More charges filed against TJMax hackers
It appears that yesterday more charges were filed against the TJ Max hacker Albert “Segvec” Gonzalez. These new charges stem from electronic break-ins to the Heartland Payment Systems credit card processing center as well as Hannaford Brothers, 7-Eleven as well as two additional un-named victims.
Gonzalez, who is a former US Secret Service informant, is already in custody on charges related to the TJ Max break in. Also charged as two unnamed Russian persons who are suspected of being Gonzalez’s partners in the operation.
Based on information released these attacks do not appear to be the standard “script kiddy attacks” that we as sysadmins are used to dealing with. These attacks were well thought out and well executed, granting the attackers access to corporate and production networks for months in some cases.
The software, which was custom written for these attacks when tested against a variety of anti-virus and anti-spyware software before the attack was launched. Additionally it was written to delete all trace of itself in order to avoid detection.
The truly pathetic thing about this is that according to the documents, the attacks all started via SQL Injection attacks.
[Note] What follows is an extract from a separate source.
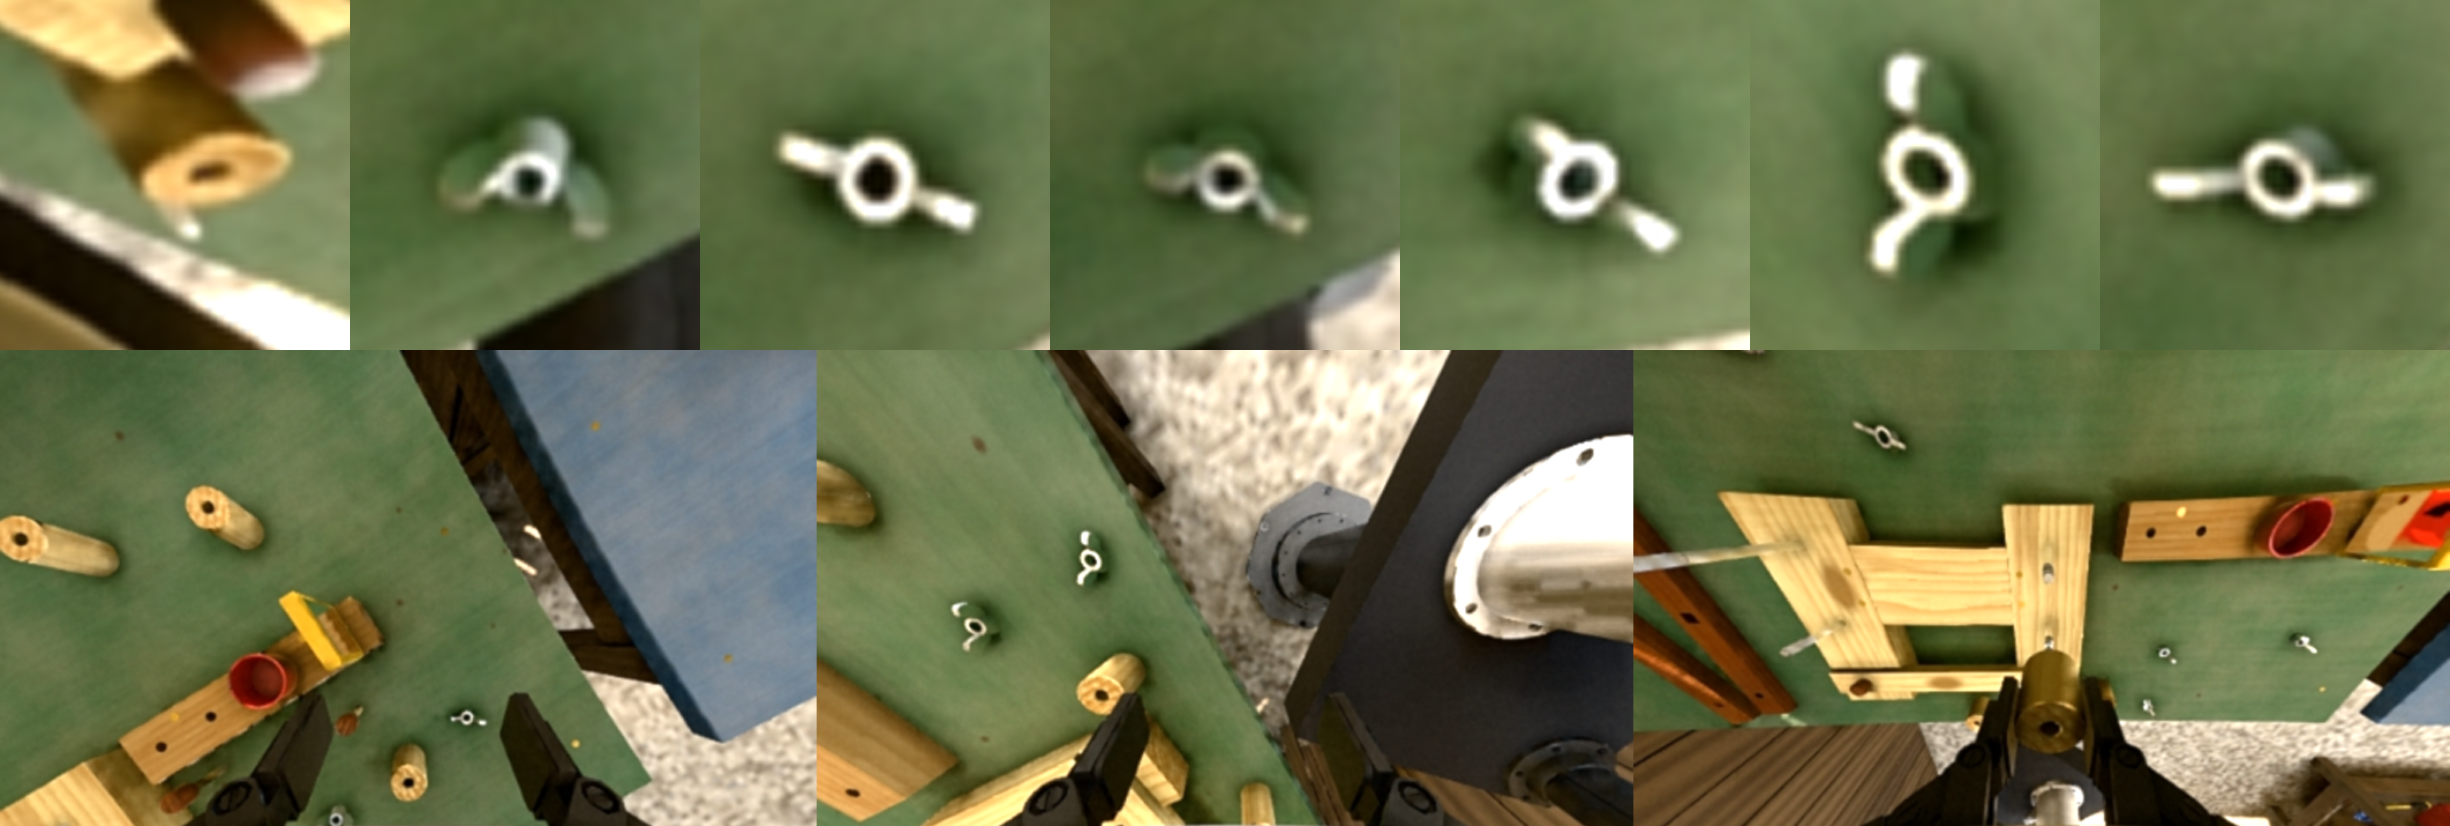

Which means that they could have been avoided if basic security protocols and procedures were being followed on the websites in question. These basic security protocols include:
- No dynamic SQL either in stored procedures or from the websites directly.
- If dynamic SQL must be used in stored procedures, use as few actual values from the Website as possible. (For example if sorting a result set which must be done through dynamic SQL don’t pass in the column name from the website, pass in an ID which means nothing except that the stored procedures knows that 1 = Column2, 2 = Column4, etc.
- Clean the data before you pass it to the database. This is where the website developers and the DBAs really need to get along. The database can’t secure it self, the Website has to check each value that is being passed in and ensure that the values won’t harm the database in any way.
- Disable xp_cmdshell as well as anything else that you aren’t using (oh yeah and don’t use xp_cmdshell on SQL Servers that websites have access to).
- Don’t allow the account that the website uses to do anything more than it needs. This means not using ANY fixed server or fixed database roles. Just the minimum rights that are possible, in a perfect world this means execute rights to stored procedures only.
If these basic rules had been followed then the hackers probably wouldn’t have been able to get into the system and we wouldn’t have had these problems to begin with.
It also would have helped if these companies were actually following the PCI rules which they are required to follow but apparently weren’t. If they were then this wouldn’t have been an issue either as they wouldn’t have been storing anything, and everything in flight would have been encrypted and basically worthless.